Testing of Solar2000 EUV flux model between 900-1350 A using Greenline Dayglow Emission

TL;DR

This study evaluates the Solar2000 V2.25 EUV flux model's accuracy in predicting greenline dayglow emissions between 92-105 km altitude, finding it generally improves upon previous models but requires refinement for mesospheric peaks.

Contribution

It provides a detailed comparison of the Solar2000 V2.25 model with WINDII observations, highlighting areas for model improvement in mesospheric emission predictions.

Findings

Solar2000 V2.25 model aligns well with observations at 92-96 km

Discrepancies exist in mesospheric peak regions

Reexamination of spectral line fluxes is recommended

Abstract

The contribution of photodissociation of molecular oxygen to the total volume emission rate of greenline dayglow emission at 5577 A is modelled in the present study. The Solar EUV radiation fluxes for the modelling are obtained from the Solar2000 V 2.25 model. The modelling has been done in the altitude range of 92 - 105 Km, where the photodissociation and the three body recombination are the main contributing processes to the greenline dayglow emission.
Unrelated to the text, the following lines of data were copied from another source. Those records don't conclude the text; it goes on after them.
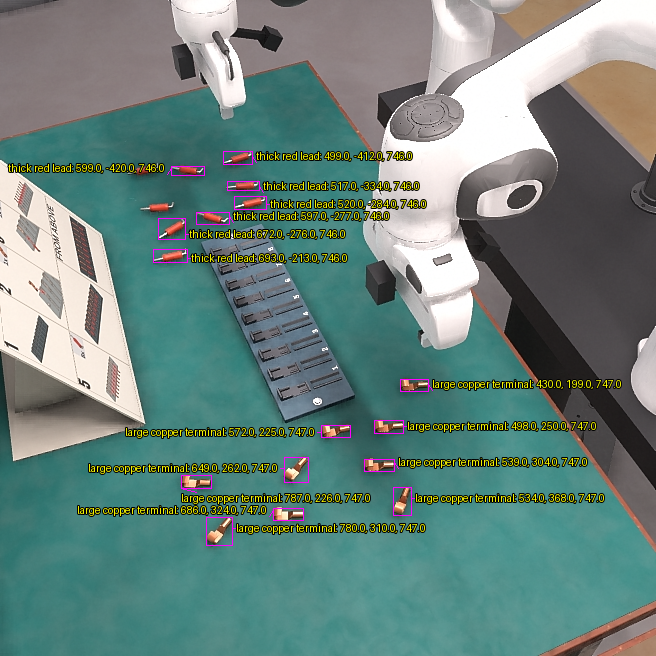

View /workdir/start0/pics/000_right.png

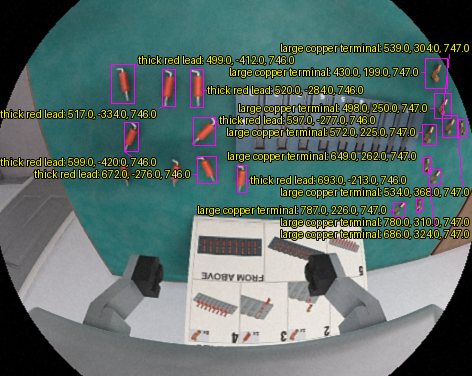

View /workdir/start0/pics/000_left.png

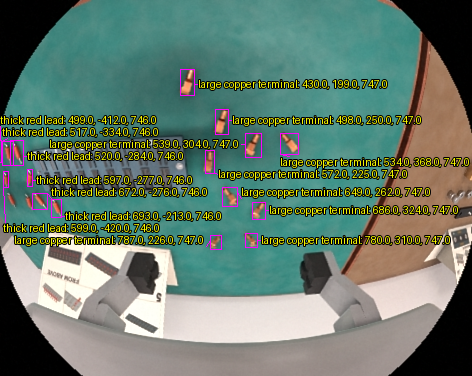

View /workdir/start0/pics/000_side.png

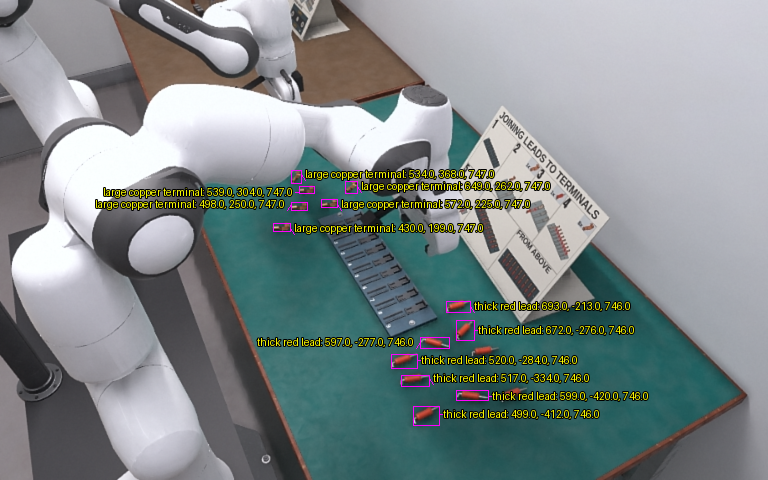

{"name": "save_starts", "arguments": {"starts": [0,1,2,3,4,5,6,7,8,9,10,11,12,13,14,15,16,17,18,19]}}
The present results are discussed in the light of Wind Imaging Interferometer (WINDII) observations of greenline dayglow emission in the altitude range of 92 - 105 Km. It is found that the Solar2000 V2.25 flux model gives better agreement with the WINDII observations especially in the 92 - 96 Km where the earlier models predicted a very low emission rate. In the mesospheric emission peak region the present results are higher than the measurements and this discrepancy may possibly be attributed due to higher values of solar fluxes for those spectral lines which are main sources of the production of greenline dayglow emission. The present study suggests the reexamination of Solar2000 flux model at least for those spectral lines which are the main sources of greenline dayglow emission in mesospheric emission peak region.